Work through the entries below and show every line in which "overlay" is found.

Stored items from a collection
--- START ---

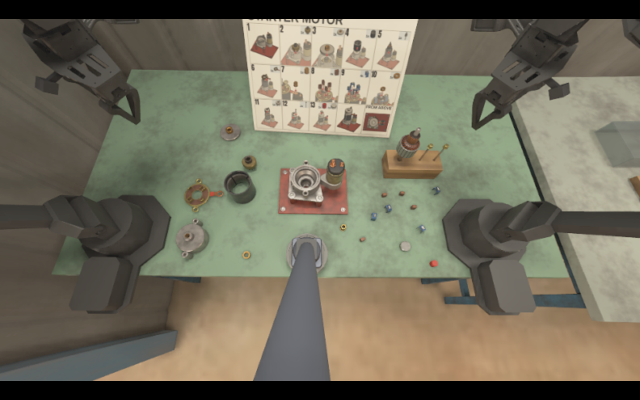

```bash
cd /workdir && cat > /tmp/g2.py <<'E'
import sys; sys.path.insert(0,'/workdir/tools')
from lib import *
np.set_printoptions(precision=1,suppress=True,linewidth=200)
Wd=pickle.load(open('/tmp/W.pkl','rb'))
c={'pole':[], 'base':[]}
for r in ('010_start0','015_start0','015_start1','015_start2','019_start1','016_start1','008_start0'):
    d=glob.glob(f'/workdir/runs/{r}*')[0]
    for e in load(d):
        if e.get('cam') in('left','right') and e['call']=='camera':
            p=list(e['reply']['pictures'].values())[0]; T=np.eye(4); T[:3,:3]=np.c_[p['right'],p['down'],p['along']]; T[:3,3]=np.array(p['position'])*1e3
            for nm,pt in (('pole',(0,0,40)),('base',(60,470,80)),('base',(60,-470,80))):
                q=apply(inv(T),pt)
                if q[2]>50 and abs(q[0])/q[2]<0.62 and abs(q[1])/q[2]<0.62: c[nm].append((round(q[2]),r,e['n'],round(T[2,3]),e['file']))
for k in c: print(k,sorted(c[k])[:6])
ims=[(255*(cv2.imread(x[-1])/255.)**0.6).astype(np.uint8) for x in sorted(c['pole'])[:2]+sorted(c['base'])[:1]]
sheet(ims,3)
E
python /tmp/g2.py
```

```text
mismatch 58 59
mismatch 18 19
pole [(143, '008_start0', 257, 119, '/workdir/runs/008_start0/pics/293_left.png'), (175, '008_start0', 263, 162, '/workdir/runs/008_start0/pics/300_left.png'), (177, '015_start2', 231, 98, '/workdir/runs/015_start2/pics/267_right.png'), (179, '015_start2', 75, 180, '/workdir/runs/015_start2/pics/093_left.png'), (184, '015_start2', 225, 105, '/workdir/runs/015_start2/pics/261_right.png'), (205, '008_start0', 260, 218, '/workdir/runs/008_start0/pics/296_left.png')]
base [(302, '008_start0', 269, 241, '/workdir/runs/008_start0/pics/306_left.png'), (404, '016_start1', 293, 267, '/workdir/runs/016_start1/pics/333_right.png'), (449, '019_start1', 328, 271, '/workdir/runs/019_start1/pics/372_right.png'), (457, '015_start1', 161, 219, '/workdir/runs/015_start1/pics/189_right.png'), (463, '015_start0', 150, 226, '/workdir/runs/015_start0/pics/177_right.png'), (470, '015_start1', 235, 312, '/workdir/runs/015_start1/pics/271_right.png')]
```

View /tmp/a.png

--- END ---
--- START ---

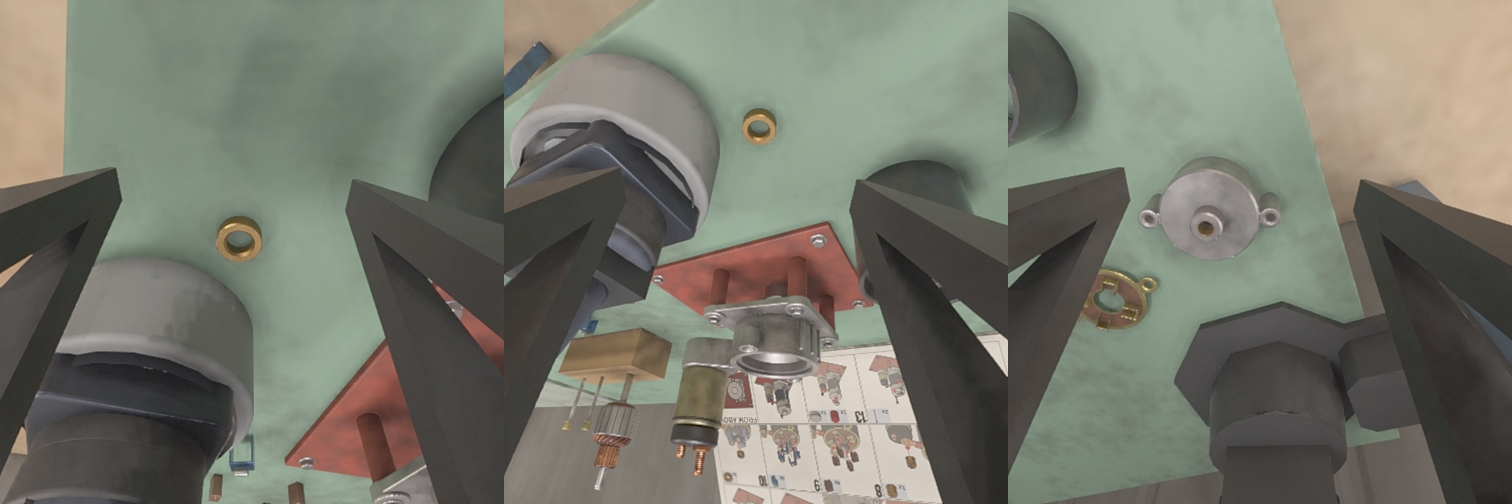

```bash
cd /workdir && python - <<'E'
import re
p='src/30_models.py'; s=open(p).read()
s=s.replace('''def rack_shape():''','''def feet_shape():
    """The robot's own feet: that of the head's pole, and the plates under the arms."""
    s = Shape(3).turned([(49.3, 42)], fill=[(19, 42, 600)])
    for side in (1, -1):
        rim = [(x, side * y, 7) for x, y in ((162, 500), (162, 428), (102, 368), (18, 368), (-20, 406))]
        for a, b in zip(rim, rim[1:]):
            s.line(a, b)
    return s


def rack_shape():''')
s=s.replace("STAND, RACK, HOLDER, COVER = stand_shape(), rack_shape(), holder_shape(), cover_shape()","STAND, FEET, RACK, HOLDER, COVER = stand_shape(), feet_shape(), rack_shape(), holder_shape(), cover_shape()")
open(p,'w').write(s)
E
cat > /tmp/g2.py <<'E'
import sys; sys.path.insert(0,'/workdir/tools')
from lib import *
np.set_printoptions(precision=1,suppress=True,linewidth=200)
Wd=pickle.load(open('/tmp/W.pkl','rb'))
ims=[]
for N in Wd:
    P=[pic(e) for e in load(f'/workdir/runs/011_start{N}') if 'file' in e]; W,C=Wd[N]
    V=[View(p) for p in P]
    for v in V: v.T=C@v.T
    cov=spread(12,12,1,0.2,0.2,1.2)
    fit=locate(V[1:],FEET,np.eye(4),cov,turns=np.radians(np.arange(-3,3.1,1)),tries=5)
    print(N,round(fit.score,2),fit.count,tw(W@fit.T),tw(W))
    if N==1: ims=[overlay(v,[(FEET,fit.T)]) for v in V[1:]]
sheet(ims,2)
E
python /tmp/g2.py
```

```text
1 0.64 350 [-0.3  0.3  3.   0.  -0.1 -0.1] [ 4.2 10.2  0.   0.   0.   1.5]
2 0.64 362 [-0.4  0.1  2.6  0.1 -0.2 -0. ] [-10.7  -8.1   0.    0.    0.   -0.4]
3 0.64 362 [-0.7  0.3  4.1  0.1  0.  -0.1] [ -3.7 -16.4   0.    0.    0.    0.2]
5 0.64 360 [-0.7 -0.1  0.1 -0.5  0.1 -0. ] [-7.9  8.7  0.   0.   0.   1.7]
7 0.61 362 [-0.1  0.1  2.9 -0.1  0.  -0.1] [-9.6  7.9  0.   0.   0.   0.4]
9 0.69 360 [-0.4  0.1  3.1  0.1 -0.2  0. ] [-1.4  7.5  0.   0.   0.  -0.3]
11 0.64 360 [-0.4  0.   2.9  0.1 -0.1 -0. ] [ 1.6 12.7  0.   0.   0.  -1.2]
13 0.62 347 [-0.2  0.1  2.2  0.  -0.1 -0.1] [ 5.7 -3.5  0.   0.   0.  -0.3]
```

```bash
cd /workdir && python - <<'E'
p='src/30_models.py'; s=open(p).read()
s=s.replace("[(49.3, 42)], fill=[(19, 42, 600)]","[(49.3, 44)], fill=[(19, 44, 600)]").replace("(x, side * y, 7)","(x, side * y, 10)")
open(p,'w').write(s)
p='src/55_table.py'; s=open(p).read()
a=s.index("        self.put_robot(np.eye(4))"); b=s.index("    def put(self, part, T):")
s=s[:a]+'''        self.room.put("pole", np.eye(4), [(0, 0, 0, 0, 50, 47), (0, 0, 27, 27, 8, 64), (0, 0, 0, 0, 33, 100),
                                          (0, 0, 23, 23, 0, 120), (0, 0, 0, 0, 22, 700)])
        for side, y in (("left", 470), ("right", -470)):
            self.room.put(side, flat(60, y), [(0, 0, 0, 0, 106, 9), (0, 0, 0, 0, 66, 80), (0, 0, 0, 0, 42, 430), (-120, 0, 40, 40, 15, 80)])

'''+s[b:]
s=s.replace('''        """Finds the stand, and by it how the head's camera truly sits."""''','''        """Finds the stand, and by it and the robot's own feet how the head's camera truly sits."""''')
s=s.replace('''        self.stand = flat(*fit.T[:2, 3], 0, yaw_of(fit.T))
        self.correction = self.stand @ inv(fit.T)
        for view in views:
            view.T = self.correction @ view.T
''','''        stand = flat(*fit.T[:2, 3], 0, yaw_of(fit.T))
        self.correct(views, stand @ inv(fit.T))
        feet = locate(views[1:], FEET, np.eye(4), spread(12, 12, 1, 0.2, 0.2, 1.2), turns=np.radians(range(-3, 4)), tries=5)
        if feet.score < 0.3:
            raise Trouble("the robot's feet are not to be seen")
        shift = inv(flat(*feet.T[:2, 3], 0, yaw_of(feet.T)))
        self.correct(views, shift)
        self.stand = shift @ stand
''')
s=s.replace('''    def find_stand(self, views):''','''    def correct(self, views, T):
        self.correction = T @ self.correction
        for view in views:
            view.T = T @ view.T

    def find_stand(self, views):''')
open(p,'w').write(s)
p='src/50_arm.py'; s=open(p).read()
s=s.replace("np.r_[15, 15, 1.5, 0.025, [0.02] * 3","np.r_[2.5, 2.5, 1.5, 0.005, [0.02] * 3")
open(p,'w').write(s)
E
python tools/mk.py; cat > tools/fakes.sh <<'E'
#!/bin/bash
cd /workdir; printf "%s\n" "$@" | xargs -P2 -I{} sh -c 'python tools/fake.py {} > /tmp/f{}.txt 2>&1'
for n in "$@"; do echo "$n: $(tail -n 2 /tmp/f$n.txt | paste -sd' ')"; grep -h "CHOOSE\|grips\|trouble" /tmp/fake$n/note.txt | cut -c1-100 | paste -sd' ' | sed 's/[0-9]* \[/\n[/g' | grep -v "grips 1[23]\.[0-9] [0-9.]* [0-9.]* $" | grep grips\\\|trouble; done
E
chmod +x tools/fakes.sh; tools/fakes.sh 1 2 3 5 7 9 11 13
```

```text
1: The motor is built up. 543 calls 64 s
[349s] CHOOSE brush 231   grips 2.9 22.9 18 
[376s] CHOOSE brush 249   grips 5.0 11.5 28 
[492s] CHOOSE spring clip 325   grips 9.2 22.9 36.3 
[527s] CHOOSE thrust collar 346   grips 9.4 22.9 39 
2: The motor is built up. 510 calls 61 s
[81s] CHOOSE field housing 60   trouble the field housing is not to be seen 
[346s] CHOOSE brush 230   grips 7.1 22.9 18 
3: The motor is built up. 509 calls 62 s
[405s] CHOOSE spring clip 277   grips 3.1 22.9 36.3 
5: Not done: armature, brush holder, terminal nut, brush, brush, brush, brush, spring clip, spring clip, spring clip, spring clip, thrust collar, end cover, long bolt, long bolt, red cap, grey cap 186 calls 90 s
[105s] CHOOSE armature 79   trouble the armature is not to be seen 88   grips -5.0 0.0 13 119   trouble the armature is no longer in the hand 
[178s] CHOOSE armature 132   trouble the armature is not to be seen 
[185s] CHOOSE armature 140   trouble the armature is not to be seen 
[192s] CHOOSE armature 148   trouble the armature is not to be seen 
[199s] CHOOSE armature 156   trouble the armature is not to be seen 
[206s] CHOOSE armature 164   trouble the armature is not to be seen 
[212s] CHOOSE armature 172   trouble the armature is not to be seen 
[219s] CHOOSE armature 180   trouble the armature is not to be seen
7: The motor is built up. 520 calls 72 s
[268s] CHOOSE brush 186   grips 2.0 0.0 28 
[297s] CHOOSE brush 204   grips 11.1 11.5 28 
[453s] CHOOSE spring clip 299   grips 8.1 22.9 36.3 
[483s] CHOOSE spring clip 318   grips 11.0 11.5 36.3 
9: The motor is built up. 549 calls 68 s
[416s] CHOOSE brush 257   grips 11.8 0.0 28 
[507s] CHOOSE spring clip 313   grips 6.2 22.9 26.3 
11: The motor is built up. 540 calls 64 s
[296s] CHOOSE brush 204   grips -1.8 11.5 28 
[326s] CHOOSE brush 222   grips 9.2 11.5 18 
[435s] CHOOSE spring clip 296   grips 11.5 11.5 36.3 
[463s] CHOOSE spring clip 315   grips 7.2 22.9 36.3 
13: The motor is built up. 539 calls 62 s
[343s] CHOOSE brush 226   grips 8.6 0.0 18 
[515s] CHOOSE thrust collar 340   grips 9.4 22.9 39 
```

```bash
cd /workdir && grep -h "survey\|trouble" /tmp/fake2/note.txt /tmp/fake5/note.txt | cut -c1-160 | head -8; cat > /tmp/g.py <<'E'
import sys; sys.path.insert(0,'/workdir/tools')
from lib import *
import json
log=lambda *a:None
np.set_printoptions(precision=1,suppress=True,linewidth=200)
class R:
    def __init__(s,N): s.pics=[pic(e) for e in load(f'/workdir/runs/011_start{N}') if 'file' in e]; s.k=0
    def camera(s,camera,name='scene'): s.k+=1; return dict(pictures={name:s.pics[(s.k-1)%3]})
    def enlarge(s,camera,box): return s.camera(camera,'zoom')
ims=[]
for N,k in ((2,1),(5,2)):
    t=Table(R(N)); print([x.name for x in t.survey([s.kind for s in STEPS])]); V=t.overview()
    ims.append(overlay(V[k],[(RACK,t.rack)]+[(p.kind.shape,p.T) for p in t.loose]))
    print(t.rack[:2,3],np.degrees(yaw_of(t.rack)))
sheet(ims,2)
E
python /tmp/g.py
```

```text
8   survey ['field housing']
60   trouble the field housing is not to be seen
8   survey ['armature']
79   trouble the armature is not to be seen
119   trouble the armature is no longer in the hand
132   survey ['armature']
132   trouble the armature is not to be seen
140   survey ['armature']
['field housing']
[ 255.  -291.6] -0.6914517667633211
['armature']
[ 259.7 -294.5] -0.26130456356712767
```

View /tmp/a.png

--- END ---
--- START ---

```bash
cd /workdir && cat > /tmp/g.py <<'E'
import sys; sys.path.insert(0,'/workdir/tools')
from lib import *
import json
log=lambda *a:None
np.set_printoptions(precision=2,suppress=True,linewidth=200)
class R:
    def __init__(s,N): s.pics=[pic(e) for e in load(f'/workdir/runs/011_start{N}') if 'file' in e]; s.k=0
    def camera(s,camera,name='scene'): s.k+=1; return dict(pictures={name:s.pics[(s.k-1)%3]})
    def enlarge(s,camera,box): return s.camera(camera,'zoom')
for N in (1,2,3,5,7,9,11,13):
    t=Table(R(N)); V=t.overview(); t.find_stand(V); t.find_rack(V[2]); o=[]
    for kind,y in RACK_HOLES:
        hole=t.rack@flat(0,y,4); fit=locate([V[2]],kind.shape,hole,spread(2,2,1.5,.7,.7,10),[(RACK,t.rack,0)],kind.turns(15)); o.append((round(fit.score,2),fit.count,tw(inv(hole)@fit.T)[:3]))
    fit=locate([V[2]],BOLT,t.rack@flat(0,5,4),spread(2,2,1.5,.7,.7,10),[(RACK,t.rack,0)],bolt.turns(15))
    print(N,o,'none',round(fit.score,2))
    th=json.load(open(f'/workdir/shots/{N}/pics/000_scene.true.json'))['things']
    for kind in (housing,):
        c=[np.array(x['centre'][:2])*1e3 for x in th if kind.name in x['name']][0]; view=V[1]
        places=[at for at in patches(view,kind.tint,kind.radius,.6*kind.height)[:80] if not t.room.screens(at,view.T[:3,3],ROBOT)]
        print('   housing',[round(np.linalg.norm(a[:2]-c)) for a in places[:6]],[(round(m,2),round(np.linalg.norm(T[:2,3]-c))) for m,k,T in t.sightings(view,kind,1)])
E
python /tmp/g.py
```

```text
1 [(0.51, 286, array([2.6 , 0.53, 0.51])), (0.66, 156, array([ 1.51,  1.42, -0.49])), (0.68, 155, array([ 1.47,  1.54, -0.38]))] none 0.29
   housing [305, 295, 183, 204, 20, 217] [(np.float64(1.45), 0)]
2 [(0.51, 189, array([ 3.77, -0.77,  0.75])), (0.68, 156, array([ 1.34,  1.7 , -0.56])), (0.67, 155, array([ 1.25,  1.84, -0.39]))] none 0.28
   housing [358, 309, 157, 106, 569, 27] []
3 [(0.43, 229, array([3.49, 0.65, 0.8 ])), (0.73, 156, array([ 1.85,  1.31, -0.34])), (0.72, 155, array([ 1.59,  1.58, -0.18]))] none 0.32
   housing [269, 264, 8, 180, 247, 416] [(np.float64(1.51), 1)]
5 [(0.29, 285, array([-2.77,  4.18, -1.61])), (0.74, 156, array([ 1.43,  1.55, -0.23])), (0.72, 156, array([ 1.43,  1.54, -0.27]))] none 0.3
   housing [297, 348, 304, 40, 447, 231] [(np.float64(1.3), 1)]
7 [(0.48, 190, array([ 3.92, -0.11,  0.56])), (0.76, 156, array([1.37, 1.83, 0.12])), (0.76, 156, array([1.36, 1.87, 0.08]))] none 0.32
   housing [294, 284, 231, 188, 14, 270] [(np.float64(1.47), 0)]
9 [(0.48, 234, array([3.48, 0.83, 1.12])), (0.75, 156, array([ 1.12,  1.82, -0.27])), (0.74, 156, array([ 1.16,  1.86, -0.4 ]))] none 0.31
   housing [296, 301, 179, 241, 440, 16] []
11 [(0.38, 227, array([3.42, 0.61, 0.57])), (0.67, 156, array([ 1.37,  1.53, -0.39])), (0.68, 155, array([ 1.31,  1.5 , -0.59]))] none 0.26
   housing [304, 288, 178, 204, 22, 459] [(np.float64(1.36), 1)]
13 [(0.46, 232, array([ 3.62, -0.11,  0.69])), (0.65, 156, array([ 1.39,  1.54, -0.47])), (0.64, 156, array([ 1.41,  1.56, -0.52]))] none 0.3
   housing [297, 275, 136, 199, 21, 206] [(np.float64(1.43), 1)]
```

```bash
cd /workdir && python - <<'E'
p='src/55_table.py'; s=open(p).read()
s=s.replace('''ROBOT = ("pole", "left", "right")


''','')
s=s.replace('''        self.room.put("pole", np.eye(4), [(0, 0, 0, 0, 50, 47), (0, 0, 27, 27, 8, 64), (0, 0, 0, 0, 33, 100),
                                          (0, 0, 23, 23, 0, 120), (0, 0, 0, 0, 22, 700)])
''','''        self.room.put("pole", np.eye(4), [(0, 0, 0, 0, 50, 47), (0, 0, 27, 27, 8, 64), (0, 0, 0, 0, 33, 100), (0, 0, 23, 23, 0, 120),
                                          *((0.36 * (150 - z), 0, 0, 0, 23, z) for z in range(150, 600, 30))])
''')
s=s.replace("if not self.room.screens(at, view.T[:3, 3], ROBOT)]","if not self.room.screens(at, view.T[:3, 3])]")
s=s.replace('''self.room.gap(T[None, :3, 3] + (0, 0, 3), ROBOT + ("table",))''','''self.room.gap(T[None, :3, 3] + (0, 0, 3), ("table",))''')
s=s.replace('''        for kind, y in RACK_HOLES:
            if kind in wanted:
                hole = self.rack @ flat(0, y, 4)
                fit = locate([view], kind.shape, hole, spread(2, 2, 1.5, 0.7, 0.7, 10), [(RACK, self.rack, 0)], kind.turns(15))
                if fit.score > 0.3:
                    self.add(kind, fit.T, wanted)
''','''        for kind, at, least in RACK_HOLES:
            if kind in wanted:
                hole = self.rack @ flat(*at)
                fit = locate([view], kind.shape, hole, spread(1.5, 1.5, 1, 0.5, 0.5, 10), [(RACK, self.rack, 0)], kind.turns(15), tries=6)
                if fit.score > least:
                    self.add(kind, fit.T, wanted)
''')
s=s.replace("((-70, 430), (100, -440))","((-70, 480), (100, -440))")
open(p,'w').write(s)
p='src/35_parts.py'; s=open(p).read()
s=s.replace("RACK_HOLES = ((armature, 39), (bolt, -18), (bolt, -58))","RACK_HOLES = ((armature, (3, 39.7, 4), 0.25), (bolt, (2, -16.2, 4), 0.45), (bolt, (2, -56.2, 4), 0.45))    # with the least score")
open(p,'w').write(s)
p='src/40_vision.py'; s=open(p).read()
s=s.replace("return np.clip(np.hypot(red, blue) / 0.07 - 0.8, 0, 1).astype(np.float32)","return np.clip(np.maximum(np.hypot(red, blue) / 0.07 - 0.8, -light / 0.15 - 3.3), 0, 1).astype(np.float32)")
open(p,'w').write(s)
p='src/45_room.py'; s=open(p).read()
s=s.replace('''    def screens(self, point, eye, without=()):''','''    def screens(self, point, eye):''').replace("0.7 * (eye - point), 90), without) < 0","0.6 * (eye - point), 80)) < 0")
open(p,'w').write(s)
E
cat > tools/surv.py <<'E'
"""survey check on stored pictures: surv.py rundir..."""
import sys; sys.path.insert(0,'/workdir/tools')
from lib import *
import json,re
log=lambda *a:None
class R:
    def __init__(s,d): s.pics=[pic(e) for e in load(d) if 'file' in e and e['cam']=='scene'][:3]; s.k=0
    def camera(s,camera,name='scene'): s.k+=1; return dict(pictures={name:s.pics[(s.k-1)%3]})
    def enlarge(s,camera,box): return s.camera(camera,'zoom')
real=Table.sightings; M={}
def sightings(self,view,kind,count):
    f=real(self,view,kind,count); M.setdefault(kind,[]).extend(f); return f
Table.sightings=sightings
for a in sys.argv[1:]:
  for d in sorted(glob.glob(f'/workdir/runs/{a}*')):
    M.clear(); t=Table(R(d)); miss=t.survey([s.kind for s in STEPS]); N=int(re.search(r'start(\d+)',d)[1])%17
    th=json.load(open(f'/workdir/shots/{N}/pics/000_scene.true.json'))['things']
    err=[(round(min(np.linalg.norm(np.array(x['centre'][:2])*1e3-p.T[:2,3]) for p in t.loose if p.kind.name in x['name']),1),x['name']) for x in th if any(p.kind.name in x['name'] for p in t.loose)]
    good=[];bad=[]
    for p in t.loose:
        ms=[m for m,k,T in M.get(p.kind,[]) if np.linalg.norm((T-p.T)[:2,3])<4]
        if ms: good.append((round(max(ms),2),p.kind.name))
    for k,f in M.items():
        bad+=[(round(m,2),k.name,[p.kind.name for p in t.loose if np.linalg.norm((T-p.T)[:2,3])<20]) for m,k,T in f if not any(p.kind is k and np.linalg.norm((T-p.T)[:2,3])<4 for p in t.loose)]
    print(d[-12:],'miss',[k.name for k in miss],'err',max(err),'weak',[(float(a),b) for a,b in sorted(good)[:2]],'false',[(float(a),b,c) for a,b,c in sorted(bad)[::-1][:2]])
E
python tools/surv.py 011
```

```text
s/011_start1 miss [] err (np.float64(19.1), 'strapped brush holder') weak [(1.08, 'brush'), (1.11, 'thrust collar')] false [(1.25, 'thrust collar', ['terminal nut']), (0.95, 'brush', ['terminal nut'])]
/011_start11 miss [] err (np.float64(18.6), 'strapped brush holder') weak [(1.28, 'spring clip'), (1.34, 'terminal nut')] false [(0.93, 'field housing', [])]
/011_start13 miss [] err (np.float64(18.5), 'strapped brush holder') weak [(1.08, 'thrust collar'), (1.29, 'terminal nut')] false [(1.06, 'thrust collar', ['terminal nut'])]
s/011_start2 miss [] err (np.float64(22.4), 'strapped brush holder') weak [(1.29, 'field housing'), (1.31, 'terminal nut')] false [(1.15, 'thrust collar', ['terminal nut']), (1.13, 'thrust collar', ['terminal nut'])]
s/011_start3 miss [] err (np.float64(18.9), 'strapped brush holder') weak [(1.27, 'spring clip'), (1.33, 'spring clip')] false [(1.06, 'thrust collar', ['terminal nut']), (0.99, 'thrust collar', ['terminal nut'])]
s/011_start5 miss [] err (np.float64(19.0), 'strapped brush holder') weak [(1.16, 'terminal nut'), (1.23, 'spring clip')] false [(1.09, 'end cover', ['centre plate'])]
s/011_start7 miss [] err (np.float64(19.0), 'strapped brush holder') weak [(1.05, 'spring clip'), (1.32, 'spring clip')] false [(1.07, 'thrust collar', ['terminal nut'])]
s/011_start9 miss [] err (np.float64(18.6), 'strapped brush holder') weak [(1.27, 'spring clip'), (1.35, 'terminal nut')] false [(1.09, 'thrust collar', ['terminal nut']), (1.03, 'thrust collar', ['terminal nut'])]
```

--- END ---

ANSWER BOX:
    if N==1: ims=[overlay(v,[(FEET,fit.T)]) for v in V[1:]]
    ims.append(overlay(V[k],[(RACK,t.rack)]+[(p.kind.shape,p.T) for p in t.loose]))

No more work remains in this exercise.